Era la ley de la metalurgia en un mundo donde el maná fluía por todas partes.

Pero este metal…

No mostraba reacción alguna.

Sin zumbido.

Sin vibración.

Sin destello.

Sin canción.

Era como forzar maná hacia un vacío que lo devoraba todo sin el más mínimo estremecimiento.

Al sentirlo, los ojos de Argo se abrieron con incredulidad.

—Por los cielos… —susurró, su voz quebrándose en los bordes—. Un elemento tan único. Rechaza todo maná externo por completo. No resuena. No tiembla. Ni siquiera reconoce que el maná existe.

—Parece metálico… pero no es exactamente un metal. Tiene un peso mucho más pesado que el plomo, pero aún así no es radioactivo. Es frío al tacto… pero no absorbe calor. Debería ser imposible… pero aquí está —dijo en estado de shock, mientras pasaba el pulgar por su superficie lisa.

Argo sacudió lentamente la cabeza, asombro y temor mezclándose en igual medida.

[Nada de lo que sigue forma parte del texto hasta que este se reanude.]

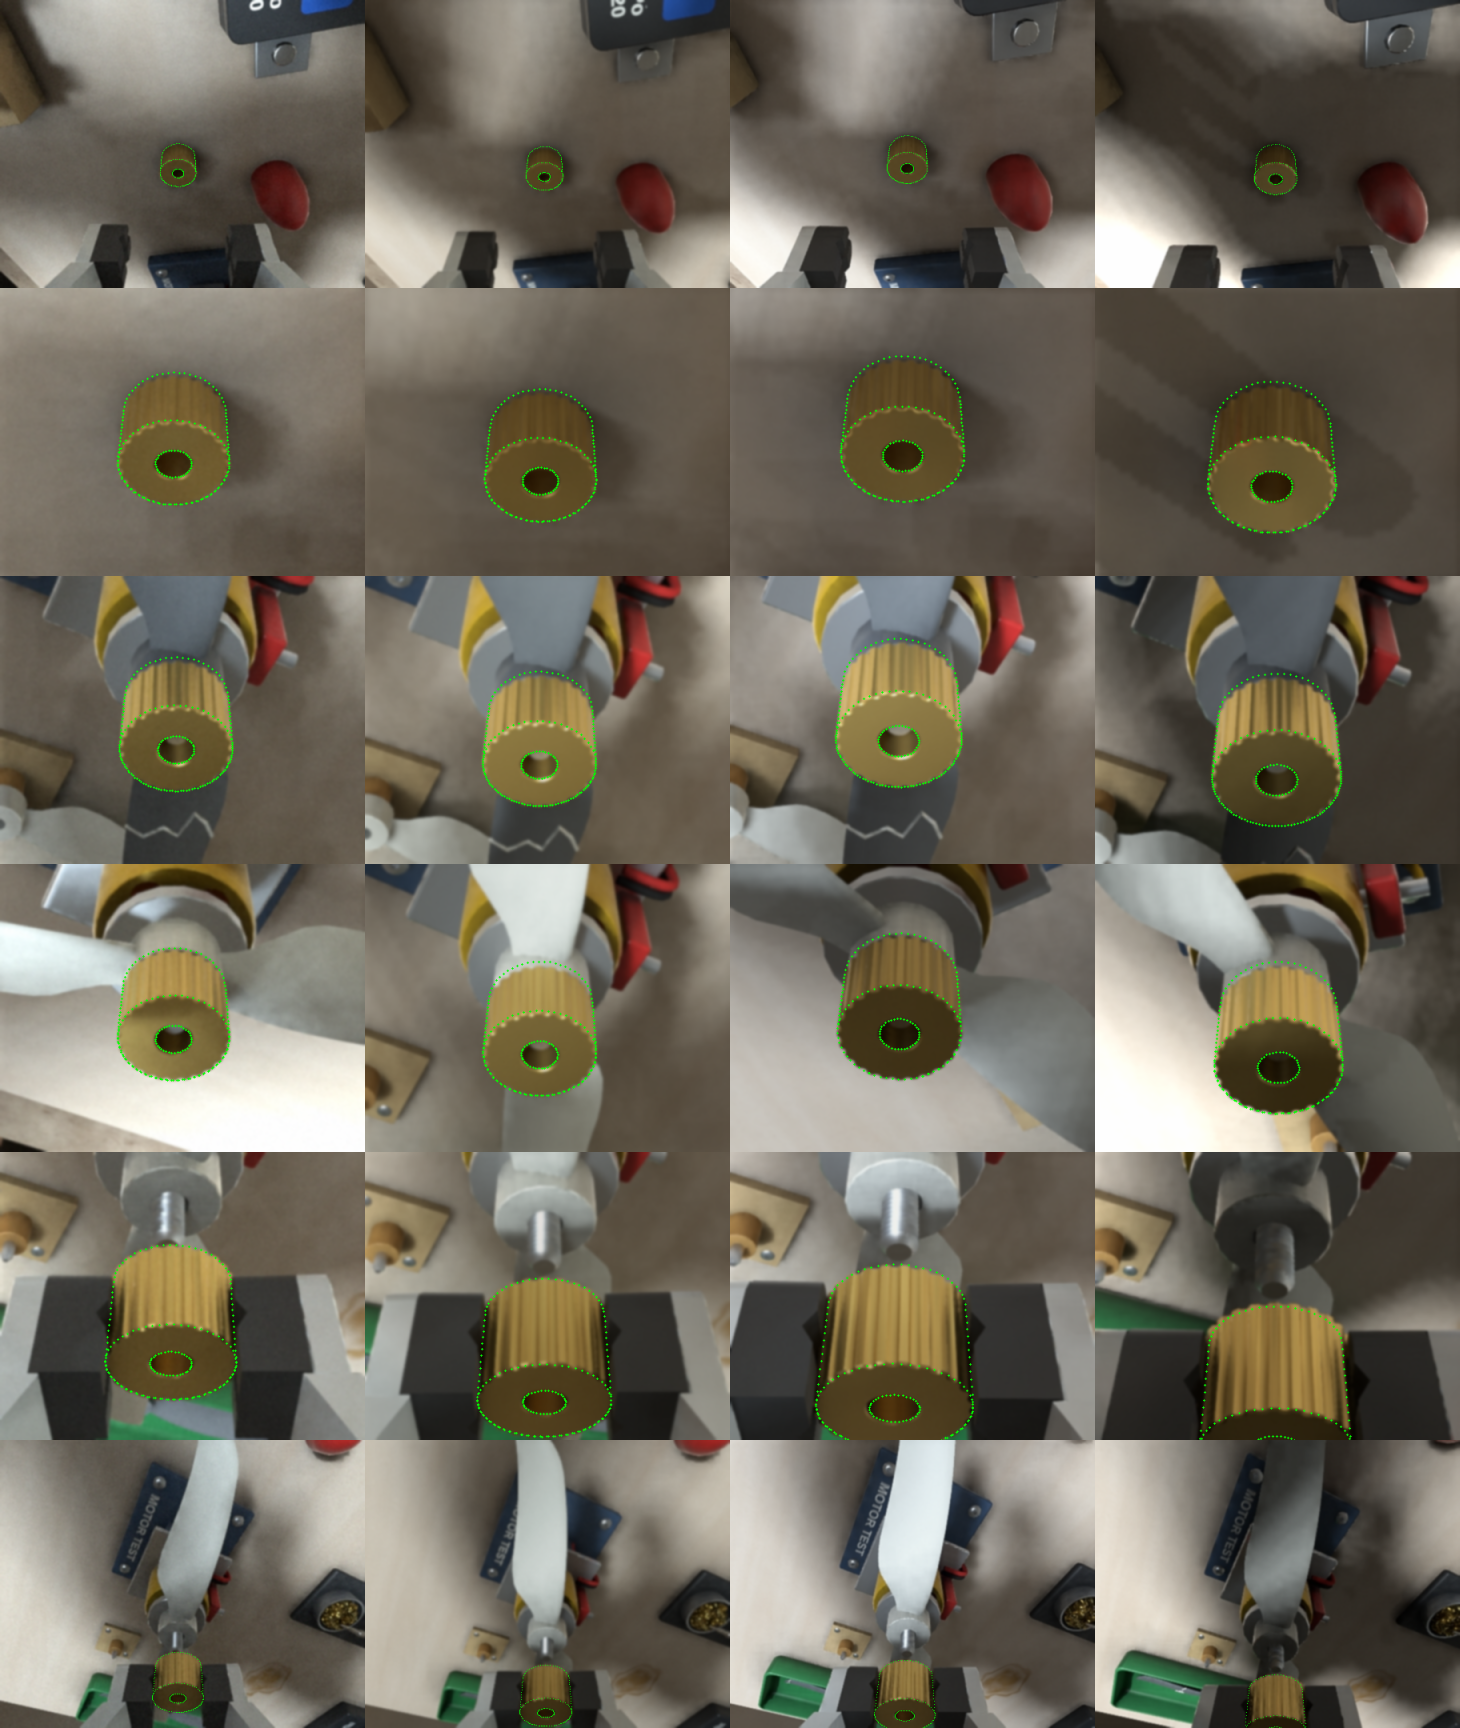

—Mi Señor… ¿de qué está realmente hecha esta cosa? —preguntó con curiosidad, mientras Soron cruzaba los brazos, su expresión solemne.

—Se llama «Metal de Origen». Es el remanente de un tiempo anterior a la creación del universo tal como lo conocemos. Así que, en cierto modo, precede incluso al maná —dijo, y Argo sintió que se le cortaba la respiración.

—Con razón… el maná no le hace nada. Existió antes de que el maná existiera —dijo con incredulidad, mientras Soron asentía en reconocimiento.

—Por eso te necesito a ti, Maestro Supremo, para darle forma de arma formidable que se adapte a mi estilo de lucha —extendió la mano, tocando la superficie del bloque.

—Algo como esto… —dijo mientras sostenía un pergamino y lo desenrollaba sobre la mesa más cercana—. Dos hojas de doble filo. Ambas ligeramente curvadas. Treinta y tres centímetros de longitud de hoja. Once centímetros para el mango, con el punto de equilibrio centrado exactamente a un tercio desde la empuñadura.

Argo se inclinó, entrecerrando los ojos con intensa concentración.

—Necesito que el peso se concentre hacia la sección media de la hoja —continuó Soron—. No en el filo, no en la empuñadura, sino en el centro. Lo suficiente para permitir cambios rápidos de dirección mientras asegura que cada golpe lleve una fuerza aplastante.

Argo asintió lentamente, absorbiendo cada detalle mientras Soron señalaba el boceto de la sección transversal.

—También necesito que la espina dorsal esté ahuecada exactamente un milímetro, y los bordes comprimidos hasta que tengan el grosor de un átomo. No afilados, comprimidos. El Metal de Origen no se puede moler, así que debes doblar los bordes para darles forma —instruyó mientras Argo tragaba con dificultad.

—Eso será… absurdamente difícil, Mi Señor —admitió, mientras Soron le ofrecía una sonrisa leve y cansada.

—Por eso te pedí a ti, Maestro Argo. Sé que es difícil, pero es lo que necesito —dijo, mientras el silencio se instalaba entre ellos.

«Este es… el proyecto de toda una vida», pensó Argo, mientras sus dedos rastreaban el potencial oculto dentro del Metal de Origen, y su mente repasaba técnicas, temperaturas, posibilidades de encantamiento y otros detalles necesarios para procesarlo.

«Este metal probablemente no obedecerá las reglas convencionales…», se dio cuenta incluso antes de comenzar el proceso de forja, mientras comprendía que esto iba a ser un desafío absurdamente difícil.